Mas Rifki nampak mengerutkan kening nya saat aku menanyakan tentang siapa wanita bernama Sabrina itu .
"siapa Sabrina mas ,mas kenal degan nya ?" tanya ku lagi
"tahu darimana kamu nama itu ?" bukan nya menjawab mas Rifki malah membalikan pertanyaan nya padaku
"jawab saja mas , siapa dia ?" tanya ku lagi dengan air mata ku yang tak bisa ku tahan ,sungguh aku sedikit berprasangka buruk sekarang ,aku takut jika mas Rifki mempunyai hubungan dengan wanita bernama Sabrina itu
"hey ko malah nangis " mas Rifki dengan lembut mengusap pipi ku
"dengarkan aku baik-baik ya , aku sama dia sudah tidak ada hubungan apa-apa,dia hanya lah mantan ku saja , tapi memang akhir-akhir ini dia sering sekali menemui ku , tapi kamu tenang saja , hanya kamu yang ada di sini " ucap mas Rifki meraih tangan ku lalu meletakan nya di dada nya .
"tapi ...kenapa mas Rifki sampai menyebut nama nya saat mas tidur ?" tanya ku lagi
"apa , kapan ?" tanya nya
"semalam , mas juga bersikap aneh padaku,bahkan mas juga sampai bentak aku " ucap ku lagi
"oh itu , aku sendiri juga tak tahu sayang ,kenapa aku seperti itu ,tapi aku sudah minta maaf kan " ucap nya hingga aku mengerutkan kening
"kapan mas Rifki meminta maaf ?" tanya ku , pasal nya aku sama sekali tak merasa mendengar kata maaf dari mas Rifki , bangun tidur pagi-pagi sekali dia langsung berangkat tanpa sarapan lebih dulu ,dia mengabaikan ku begitu saja , jadi kapan dia meminta maaf .
"semalam kan aku bilang maaf ,dan kamu memaafkan ku " ucap nya lagi
Sungguh aku benar-benar tidak mengingat nya , entahlah mungkin aku yang lupa .

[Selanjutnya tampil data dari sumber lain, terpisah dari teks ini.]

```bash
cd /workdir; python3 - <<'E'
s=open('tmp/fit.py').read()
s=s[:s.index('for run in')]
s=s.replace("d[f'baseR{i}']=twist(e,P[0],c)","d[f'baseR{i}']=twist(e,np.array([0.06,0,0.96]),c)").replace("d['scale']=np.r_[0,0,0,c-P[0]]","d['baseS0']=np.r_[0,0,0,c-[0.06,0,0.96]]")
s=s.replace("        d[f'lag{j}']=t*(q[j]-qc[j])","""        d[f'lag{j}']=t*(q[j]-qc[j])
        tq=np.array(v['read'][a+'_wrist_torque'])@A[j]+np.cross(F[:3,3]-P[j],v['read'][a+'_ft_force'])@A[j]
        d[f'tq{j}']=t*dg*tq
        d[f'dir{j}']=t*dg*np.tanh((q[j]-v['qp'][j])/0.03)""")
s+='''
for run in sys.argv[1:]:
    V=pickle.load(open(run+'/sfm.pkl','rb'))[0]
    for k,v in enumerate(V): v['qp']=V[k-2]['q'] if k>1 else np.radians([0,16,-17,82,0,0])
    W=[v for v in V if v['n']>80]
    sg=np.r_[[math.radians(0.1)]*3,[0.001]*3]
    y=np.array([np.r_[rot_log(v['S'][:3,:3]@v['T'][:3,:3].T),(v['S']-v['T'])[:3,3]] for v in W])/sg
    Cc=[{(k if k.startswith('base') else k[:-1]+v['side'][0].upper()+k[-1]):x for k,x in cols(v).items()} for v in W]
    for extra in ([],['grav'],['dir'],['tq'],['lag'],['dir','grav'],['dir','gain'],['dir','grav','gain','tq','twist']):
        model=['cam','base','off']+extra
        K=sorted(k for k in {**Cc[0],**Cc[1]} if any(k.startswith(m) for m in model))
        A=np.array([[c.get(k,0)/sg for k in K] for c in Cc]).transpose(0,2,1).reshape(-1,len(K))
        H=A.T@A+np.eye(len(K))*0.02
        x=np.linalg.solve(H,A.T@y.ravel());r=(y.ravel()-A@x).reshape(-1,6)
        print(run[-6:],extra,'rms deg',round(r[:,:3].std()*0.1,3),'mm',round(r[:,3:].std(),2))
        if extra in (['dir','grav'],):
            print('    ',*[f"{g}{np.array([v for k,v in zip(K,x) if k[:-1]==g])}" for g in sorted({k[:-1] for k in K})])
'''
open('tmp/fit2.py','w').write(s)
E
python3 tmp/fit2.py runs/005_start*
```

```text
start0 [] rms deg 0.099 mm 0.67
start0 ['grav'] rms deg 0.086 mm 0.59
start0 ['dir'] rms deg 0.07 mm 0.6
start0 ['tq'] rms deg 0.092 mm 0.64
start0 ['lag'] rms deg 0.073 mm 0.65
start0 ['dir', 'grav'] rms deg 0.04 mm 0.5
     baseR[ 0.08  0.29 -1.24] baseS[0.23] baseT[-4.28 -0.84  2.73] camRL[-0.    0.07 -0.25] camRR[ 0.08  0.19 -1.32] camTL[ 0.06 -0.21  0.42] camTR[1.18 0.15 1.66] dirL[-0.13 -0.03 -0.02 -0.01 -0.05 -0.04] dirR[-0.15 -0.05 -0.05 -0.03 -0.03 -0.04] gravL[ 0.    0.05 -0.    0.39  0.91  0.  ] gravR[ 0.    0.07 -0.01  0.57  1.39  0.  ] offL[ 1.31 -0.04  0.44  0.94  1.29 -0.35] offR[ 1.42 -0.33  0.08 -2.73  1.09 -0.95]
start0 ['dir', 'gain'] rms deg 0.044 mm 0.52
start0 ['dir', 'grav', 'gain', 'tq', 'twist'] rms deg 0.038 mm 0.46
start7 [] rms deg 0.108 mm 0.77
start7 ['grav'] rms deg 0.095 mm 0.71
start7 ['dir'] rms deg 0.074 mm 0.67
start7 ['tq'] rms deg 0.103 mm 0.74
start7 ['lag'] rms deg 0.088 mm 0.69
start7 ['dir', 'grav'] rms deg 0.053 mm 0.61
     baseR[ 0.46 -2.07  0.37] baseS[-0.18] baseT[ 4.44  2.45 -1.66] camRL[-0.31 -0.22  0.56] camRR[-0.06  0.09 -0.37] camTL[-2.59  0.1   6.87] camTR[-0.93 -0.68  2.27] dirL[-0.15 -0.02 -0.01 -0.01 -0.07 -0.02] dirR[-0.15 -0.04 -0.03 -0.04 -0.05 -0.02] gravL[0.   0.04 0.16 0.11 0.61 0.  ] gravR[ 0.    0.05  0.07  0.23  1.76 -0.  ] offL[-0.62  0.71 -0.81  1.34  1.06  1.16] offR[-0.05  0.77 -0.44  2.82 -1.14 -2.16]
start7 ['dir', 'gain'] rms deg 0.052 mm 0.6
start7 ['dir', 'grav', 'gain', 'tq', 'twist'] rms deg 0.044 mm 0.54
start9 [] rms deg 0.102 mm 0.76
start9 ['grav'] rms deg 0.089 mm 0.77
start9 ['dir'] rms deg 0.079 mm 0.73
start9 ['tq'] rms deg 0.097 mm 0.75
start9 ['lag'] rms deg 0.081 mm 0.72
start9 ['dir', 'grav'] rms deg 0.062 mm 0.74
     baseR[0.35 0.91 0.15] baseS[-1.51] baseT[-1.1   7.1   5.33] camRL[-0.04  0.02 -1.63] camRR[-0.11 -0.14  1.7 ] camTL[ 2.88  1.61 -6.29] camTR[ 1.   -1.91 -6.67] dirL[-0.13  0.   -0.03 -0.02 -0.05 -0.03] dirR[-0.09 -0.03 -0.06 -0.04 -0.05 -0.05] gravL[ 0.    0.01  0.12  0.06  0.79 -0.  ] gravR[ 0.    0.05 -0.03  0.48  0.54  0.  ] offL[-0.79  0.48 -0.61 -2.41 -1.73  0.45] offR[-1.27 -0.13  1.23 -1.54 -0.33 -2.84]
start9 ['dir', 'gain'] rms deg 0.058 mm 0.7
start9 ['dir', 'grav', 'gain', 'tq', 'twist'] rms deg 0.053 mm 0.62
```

"kapan terakhir kali wanita bernama Sabrina itu menemui mu ?" tanyaku
"hm...tadi pagi , sebenar nya tadi saat aku pulang dia juga datang tapi aku berhasil menghindar dari nya jadi gak sampai ketemu " jawab nya
"memang nya apa keperluan nya dia sampai harus selalu menemui mu ,apa kalian ada kerja sama ?" tanya ku lagi
"tidak , dia datang hanya ingin memberikan ku makanan saja "
"dan mas menerima nya ?" tanya ku
"iya ,tapi aku berikan lagi pada orang lain " jawab nya kemudian
"mas gak bohong kan ?" tanya ku
"ya enggak lah ,masa aku bohong sih "
"mas ,maafin aku ya , aku sempat berfikir buruk tentang mas Rifki" ucap ku kemudian
"iya, tak apa , harus nya aku yang meminta maaf ,aku sudah membuat mu sedih " ucap mas Rifki seraya memeluk ku
"bagaimana keadaan anak kita di sini,dia baik-baik saja kan ?" tanya mas Rifki seraya mengusap perut ku
"iya dia baik-baik saja " jawab ku tersenyum
.........
Kini malam pun menyambut
Aku yang baru saja membaringkan tubuhku di tempat tidur, di susul mas Rifki , tiba-tiba di kejutkan dengan suara ledakan dari luar
Duuaaarrr.....
Suara nya sangat kencang ,hingga rumah pun terasa bergetar .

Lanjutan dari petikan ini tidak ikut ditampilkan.